Providers and suppliers must use an applicable claims adjustment, credit balance, self-reported refund, or another appropriate process to satisfy the obligation to report and return overpayments. This approach for returning overpayments provides an array of familiar options from which providers and suppliers can select.
If a health care provider or supplier has reported a self-identified overpayment to either the Self-Referral Disclosure Protocol managed by CMS or the Self-Disclosure Protocol managed by the OIG, the provider or supplier is considered to be in compliance with the provisions of this rule as long as they are actively engaged in the respective protocol.
The Problem with the 60-Day Rule
The 60 day window for repayment represents a serious problem for providers trying to determine when overpayments have actually been identified. Providers previously had a difficult time determining when the clock starts ticking because the word “identified” was not defined in the law. In 2012, CMS issued a proposed rule stating that a provider had “identified” an overpayment when it had “actual knowledge of the existence of the overpayment or acts in reckless disregard or deliberate ignorance of the overpayment.”
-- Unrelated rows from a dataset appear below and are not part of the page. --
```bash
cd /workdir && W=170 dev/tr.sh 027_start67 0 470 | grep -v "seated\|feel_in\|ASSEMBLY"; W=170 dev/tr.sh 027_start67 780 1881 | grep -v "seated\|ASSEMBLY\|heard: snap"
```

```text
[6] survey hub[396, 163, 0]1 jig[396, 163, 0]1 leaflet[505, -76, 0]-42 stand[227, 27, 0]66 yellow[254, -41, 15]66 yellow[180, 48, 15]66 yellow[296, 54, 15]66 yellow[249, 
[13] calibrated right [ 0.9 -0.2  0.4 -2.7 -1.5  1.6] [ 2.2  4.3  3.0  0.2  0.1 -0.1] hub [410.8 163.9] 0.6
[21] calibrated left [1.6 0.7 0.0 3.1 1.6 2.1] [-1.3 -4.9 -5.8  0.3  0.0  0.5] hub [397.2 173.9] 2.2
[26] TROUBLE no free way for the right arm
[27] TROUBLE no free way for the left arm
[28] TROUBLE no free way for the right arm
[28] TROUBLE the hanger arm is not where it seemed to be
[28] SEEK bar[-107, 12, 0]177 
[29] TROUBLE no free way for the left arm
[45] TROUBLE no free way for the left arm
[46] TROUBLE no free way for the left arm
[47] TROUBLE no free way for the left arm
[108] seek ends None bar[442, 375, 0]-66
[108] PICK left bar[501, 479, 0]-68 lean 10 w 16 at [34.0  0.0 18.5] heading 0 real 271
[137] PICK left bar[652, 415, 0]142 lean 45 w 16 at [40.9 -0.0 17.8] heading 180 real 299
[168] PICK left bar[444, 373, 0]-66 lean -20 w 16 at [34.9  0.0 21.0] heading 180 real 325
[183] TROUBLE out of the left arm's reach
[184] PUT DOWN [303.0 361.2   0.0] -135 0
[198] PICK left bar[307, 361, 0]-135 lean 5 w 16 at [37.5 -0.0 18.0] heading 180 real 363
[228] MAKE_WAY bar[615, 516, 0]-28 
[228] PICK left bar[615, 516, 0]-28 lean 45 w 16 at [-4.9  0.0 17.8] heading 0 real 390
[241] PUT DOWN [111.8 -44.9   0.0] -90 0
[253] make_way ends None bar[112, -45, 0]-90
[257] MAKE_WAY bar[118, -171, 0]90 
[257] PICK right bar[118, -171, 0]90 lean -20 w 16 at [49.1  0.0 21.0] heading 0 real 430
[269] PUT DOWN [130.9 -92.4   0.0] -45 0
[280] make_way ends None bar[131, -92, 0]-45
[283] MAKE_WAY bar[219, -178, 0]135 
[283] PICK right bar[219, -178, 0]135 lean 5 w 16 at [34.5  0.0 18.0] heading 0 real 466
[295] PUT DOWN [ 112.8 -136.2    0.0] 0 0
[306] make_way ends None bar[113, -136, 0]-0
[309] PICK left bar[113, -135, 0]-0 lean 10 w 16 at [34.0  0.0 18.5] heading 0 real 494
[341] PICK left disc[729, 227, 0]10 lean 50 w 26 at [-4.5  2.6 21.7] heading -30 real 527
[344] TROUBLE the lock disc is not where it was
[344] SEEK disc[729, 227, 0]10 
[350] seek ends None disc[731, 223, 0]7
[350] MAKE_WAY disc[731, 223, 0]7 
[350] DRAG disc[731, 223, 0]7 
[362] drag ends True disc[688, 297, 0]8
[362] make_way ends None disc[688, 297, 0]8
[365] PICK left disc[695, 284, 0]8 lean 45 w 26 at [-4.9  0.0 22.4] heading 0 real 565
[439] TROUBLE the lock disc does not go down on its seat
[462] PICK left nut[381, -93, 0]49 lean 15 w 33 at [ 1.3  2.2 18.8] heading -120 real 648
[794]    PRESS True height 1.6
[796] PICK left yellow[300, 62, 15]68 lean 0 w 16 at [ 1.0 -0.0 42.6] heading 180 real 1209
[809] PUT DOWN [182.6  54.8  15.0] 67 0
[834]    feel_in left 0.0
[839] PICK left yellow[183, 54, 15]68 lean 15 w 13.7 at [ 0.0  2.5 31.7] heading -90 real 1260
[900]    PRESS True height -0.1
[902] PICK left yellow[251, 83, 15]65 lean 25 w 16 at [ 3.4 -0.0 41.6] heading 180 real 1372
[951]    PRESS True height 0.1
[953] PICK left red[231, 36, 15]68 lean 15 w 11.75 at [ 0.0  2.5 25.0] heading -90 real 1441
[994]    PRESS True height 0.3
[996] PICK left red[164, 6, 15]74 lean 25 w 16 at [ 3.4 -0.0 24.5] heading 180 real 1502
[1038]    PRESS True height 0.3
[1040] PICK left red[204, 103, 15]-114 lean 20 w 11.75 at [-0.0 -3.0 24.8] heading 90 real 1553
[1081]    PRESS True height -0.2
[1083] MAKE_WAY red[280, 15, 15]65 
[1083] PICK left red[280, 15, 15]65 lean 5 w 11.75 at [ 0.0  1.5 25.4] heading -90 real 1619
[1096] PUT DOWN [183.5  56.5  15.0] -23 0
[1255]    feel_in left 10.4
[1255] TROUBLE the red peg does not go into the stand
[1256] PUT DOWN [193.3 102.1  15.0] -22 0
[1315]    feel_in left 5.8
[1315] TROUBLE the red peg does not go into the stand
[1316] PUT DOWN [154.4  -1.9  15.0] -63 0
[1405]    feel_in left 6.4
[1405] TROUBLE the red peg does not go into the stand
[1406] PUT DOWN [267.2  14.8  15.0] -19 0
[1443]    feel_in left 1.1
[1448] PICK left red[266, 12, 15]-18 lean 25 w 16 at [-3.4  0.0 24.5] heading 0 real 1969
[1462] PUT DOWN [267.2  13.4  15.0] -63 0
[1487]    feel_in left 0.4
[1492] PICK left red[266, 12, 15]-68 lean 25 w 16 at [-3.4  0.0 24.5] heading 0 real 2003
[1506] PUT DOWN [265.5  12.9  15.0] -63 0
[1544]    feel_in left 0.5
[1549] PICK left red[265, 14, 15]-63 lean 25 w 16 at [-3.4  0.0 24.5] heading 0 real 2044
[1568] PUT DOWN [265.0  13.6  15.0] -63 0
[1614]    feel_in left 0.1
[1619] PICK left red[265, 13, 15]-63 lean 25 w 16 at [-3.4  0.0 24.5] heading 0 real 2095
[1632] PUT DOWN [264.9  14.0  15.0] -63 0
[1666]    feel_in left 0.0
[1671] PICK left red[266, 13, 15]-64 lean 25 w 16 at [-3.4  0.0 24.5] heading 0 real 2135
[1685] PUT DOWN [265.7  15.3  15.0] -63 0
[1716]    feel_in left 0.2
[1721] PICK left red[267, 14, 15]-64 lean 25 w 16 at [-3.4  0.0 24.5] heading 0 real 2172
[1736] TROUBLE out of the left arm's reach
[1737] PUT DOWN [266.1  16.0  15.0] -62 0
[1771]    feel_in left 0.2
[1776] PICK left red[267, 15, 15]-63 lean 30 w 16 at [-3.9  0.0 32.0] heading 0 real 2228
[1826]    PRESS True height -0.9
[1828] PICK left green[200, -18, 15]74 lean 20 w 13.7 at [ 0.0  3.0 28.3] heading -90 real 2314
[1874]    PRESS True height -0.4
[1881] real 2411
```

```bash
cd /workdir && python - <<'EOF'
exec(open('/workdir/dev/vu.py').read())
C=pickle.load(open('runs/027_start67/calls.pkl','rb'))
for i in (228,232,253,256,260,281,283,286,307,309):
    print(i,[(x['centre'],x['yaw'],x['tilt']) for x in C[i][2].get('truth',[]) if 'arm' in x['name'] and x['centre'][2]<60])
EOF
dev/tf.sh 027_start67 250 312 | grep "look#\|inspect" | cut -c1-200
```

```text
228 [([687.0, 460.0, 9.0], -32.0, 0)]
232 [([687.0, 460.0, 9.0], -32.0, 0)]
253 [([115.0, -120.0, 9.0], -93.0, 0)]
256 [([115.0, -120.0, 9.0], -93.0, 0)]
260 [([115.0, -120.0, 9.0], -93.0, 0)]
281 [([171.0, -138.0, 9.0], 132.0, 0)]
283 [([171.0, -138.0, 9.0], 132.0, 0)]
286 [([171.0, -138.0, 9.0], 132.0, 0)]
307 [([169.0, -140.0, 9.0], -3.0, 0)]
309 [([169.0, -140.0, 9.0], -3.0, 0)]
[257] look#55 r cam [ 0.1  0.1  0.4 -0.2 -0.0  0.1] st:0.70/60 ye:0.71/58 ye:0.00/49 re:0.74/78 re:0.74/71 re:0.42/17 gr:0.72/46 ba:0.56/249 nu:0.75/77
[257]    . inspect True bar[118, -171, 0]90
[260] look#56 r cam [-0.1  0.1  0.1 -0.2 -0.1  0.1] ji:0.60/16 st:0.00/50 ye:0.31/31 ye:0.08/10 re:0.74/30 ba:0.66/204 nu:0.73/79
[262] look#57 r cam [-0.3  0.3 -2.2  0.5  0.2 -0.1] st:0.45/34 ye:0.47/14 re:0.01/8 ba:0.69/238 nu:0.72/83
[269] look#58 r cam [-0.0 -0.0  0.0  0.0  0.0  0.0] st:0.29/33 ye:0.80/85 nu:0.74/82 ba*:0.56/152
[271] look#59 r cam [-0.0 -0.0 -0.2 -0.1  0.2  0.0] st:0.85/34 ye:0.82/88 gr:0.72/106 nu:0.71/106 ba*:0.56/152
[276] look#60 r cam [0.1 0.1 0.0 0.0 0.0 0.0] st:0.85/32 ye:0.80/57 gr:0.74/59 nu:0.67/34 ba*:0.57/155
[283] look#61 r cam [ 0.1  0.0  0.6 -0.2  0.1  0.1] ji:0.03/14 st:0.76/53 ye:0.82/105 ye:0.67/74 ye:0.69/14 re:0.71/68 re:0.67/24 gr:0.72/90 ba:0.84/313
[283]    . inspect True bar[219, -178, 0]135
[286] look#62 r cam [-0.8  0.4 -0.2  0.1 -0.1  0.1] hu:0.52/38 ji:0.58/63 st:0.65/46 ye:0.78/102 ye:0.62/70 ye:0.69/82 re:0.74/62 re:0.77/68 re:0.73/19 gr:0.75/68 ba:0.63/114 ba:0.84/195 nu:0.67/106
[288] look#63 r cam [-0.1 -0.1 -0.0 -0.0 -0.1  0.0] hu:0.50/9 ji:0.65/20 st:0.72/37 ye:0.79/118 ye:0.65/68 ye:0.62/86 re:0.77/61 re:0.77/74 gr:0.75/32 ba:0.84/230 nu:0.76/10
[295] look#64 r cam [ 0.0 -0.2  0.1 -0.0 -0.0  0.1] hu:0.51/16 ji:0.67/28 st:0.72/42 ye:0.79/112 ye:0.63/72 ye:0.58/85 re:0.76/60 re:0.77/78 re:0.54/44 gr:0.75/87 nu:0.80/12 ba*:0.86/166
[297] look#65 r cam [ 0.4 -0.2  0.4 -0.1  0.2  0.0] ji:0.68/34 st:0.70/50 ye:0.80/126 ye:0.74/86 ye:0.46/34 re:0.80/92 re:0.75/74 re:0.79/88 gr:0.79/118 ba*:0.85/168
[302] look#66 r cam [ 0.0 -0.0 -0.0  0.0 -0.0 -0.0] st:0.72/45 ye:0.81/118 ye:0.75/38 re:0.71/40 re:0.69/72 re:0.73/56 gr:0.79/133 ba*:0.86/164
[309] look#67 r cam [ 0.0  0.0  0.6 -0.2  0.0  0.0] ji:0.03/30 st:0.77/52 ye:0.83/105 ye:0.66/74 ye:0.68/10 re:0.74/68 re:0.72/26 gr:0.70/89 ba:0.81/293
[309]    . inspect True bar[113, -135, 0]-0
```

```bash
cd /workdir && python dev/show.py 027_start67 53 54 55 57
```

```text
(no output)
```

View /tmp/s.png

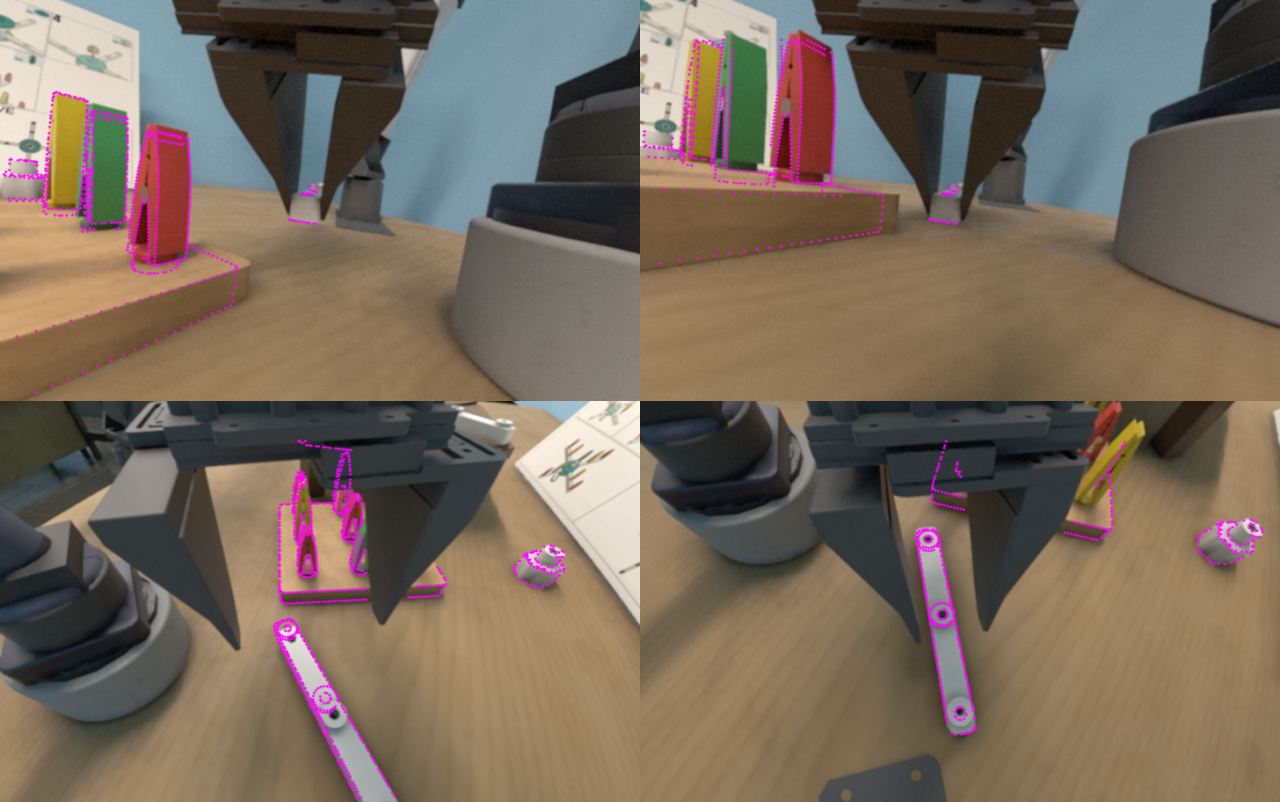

The proposed rule remained unclear as to how to determine when the clock began ticking and left interpretation to providers themselves. The ambiguity changed last summer when the U.S. District Court for the Southern District of New York made its decision in the case of Kane v. Healthfirst, Inc. et al. and U.S. v. Continuum Health Partners Inc. et al. The court ruled that an overpayment must be reported, explained, and returned within 60 days after the date it was “identified,” noting that the failure to timely return an overpayment constitutes a “reverse false claim.” The recent final rule by CMS compliments the court’s decision in establishing standards for providers and suppliers.
Expert Opinion on the CMS Overpayment Rule
Dr. Cornelia Dorfschmid, Executive Vice President of Strategic Management and a leading expert on health care compliance, states that “now the burden is on providers to assess proactively significant overpayments and quickly resolve them with a refund and written explanation for how they came about.” She suggests this can be best done by phased auditing and expanding claims reviews with statistical samples and certified coding experts. “Samples can be expanded from probe samples to discovery samples, or even full samples, and used in deeper dives to confirm and identify with sufficient precision what overpayments occurred.”